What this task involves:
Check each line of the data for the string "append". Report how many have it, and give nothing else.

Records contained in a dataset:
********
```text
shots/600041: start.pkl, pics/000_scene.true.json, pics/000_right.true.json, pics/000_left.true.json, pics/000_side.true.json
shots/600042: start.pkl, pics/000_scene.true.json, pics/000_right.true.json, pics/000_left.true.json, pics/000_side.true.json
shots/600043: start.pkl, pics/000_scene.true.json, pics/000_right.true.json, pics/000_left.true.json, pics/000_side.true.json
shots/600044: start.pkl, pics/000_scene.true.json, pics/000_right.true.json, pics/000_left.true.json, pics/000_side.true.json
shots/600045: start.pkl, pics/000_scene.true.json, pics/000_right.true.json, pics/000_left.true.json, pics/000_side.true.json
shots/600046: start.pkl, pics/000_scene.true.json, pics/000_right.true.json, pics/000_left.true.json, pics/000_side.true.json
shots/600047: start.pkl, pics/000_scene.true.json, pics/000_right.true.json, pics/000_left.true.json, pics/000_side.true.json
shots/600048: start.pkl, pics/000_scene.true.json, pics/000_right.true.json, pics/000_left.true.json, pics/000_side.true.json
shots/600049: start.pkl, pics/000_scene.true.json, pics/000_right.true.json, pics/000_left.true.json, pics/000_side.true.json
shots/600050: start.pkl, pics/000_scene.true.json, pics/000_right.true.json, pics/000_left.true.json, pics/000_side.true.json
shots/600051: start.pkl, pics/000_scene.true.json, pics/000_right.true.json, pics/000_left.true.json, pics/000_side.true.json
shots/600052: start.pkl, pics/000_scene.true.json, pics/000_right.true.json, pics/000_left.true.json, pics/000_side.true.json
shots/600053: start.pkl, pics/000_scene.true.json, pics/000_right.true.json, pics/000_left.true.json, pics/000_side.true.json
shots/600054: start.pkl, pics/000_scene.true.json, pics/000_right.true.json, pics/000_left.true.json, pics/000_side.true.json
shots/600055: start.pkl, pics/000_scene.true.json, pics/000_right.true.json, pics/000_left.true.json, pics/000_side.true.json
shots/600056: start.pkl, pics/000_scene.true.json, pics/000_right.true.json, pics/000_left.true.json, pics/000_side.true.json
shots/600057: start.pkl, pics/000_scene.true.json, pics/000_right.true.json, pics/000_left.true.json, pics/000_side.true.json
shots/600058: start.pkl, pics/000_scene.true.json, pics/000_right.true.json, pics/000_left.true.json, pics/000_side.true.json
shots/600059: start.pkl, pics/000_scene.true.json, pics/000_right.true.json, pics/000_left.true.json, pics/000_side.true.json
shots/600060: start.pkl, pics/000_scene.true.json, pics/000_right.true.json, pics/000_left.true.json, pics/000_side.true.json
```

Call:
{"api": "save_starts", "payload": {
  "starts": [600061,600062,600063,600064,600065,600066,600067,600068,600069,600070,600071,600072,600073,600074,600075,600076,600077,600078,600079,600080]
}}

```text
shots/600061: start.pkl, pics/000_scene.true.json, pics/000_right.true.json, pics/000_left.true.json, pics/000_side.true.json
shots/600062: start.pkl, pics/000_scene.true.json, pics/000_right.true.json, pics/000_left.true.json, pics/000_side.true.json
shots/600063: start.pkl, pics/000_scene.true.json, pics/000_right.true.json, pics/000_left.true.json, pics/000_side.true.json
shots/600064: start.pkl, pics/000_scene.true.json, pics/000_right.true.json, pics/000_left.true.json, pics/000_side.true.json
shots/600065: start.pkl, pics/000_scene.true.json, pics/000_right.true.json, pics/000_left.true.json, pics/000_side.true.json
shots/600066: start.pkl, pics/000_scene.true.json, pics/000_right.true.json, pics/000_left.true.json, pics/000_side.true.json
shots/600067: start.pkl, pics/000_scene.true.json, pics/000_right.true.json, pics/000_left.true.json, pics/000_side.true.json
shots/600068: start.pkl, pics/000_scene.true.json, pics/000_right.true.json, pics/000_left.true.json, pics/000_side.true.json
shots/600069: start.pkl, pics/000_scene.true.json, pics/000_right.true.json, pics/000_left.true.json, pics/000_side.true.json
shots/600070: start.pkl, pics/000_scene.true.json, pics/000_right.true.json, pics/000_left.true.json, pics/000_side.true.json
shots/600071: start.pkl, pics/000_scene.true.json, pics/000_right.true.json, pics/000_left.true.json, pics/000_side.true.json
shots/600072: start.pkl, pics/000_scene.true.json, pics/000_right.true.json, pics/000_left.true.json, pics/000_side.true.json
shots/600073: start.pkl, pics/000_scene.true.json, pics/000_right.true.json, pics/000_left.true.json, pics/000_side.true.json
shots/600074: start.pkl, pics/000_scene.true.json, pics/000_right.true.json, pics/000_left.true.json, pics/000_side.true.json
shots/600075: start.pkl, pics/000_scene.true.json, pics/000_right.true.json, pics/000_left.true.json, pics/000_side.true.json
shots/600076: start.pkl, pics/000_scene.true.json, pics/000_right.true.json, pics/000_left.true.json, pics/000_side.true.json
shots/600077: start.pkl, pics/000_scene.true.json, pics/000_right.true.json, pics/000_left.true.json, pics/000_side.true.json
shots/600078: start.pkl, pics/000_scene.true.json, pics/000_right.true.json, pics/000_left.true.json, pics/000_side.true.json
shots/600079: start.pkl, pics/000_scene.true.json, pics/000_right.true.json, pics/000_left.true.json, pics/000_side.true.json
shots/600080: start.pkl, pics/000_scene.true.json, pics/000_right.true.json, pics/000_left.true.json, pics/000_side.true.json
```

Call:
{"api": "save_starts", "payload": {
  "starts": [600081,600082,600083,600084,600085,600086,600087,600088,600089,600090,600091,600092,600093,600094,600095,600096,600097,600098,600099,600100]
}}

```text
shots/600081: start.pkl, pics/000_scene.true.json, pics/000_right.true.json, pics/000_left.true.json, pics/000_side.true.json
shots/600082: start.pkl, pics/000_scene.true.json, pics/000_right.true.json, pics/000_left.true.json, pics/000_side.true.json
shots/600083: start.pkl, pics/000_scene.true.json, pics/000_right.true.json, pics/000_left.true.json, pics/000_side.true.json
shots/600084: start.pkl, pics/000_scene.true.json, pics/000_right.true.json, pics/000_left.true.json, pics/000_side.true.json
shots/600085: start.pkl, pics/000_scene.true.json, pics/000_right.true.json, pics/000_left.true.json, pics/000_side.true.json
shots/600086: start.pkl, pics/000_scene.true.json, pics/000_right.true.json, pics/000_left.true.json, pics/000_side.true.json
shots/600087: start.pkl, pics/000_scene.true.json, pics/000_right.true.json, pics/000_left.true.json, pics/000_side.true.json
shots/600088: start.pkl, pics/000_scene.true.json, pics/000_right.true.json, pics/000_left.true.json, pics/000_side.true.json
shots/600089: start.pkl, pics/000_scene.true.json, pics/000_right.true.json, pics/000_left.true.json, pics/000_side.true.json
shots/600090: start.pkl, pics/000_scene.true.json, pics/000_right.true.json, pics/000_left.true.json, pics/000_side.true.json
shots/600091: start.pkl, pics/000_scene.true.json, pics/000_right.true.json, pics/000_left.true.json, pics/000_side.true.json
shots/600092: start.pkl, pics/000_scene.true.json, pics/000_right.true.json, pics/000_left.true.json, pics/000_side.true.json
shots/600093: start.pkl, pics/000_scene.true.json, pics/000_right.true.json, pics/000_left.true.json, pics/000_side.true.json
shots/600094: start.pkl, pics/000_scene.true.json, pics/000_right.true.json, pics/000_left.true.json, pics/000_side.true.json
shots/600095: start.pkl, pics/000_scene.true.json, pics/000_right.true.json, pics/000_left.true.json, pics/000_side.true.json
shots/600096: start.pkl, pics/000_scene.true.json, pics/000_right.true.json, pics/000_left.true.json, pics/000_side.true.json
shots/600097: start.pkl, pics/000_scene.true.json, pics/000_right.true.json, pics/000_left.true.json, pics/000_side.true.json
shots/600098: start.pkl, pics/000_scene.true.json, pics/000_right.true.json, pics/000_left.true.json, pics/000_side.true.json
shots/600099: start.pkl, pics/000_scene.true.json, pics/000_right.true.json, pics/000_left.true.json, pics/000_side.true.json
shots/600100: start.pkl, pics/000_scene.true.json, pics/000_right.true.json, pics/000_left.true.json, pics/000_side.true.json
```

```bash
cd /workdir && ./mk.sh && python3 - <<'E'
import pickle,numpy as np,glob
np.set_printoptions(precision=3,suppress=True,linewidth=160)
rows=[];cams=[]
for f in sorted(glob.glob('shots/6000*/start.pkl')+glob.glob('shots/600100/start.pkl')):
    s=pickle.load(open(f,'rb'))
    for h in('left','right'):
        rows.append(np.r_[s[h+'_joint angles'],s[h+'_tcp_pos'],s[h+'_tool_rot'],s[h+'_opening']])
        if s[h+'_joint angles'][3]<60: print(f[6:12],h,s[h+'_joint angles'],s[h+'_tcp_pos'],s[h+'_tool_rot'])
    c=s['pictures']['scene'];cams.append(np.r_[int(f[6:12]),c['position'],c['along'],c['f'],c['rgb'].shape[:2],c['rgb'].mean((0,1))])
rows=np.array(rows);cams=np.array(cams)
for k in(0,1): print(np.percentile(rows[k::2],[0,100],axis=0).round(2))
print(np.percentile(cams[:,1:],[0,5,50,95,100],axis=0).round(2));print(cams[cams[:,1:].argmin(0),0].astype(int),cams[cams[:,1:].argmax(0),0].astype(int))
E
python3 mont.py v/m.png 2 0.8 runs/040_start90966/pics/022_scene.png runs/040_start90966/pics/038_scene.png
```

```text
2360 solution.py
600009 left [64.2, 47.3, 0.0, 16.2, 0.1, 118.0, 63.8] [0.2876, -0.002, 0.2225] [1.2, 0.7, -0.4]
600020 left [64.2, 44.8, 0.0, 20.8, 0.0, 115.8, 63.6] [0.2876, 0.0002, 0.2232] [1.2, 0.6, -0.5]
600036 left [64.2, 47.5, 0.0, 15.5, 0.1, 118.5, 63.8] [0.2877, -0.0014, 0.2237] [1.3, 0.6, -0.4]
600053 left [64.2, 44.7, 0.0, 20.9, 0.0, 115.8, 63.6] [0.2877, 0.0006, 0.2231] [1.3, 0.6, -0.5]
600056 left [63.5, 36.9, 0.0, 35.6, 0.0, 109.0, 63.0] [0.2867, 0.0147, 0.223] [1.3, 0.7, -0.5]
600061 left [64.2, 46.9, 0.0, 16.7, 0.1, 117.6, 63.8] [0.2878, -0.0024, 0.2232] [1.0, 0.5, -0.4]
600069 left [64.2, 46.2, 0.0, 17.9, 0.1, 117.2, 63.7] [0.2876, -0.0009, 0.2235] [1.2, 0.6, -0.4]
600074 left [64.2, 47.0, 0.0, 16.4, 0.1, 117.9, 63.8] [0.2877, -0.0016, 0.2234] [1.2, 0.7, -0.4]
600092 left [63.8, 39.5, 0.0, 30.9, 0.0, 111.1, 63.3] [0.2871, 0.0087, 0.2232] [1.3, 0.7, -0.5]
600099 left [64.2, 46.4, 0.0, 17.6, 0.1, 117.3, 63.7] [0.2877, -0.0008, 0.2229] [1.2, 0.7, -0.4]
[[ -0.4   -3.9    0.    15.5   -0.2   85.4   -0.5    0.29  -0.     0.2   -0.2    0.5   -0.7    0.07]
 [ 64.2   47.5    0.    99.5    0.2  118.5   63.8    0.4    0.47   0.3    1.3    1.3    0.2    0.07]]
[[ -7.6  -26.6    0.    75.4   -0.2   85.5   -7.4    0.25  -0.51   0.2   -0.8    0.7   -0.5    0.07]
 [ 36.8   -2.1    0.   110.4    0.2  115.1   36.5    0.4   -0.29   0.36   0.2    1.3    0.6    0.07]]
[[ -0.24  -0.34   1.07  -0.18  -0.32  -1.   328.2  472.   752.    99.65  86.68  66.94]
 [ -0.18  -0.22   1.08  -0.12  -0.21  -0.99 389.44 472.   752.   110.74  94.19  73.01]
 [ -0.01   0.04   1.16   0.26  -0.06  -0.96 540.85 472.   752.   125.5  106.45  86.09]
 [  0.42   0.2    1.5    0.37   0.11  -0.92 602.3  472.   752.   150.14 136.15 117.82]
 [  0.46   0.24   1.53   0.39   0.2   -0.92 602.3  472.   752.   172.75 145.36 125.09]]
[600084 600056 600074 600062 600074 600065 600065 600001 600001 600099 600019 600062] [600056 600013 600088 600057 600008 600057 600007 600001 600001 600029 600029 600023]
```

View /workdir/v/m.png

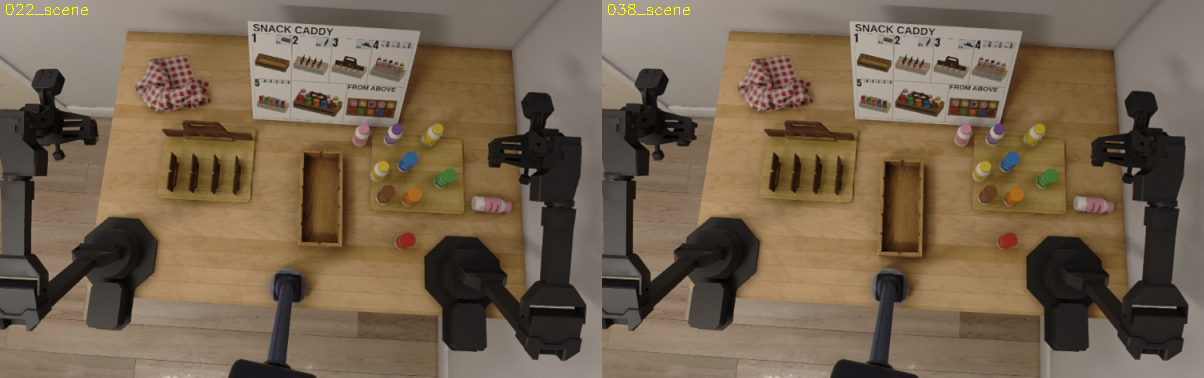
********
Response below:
2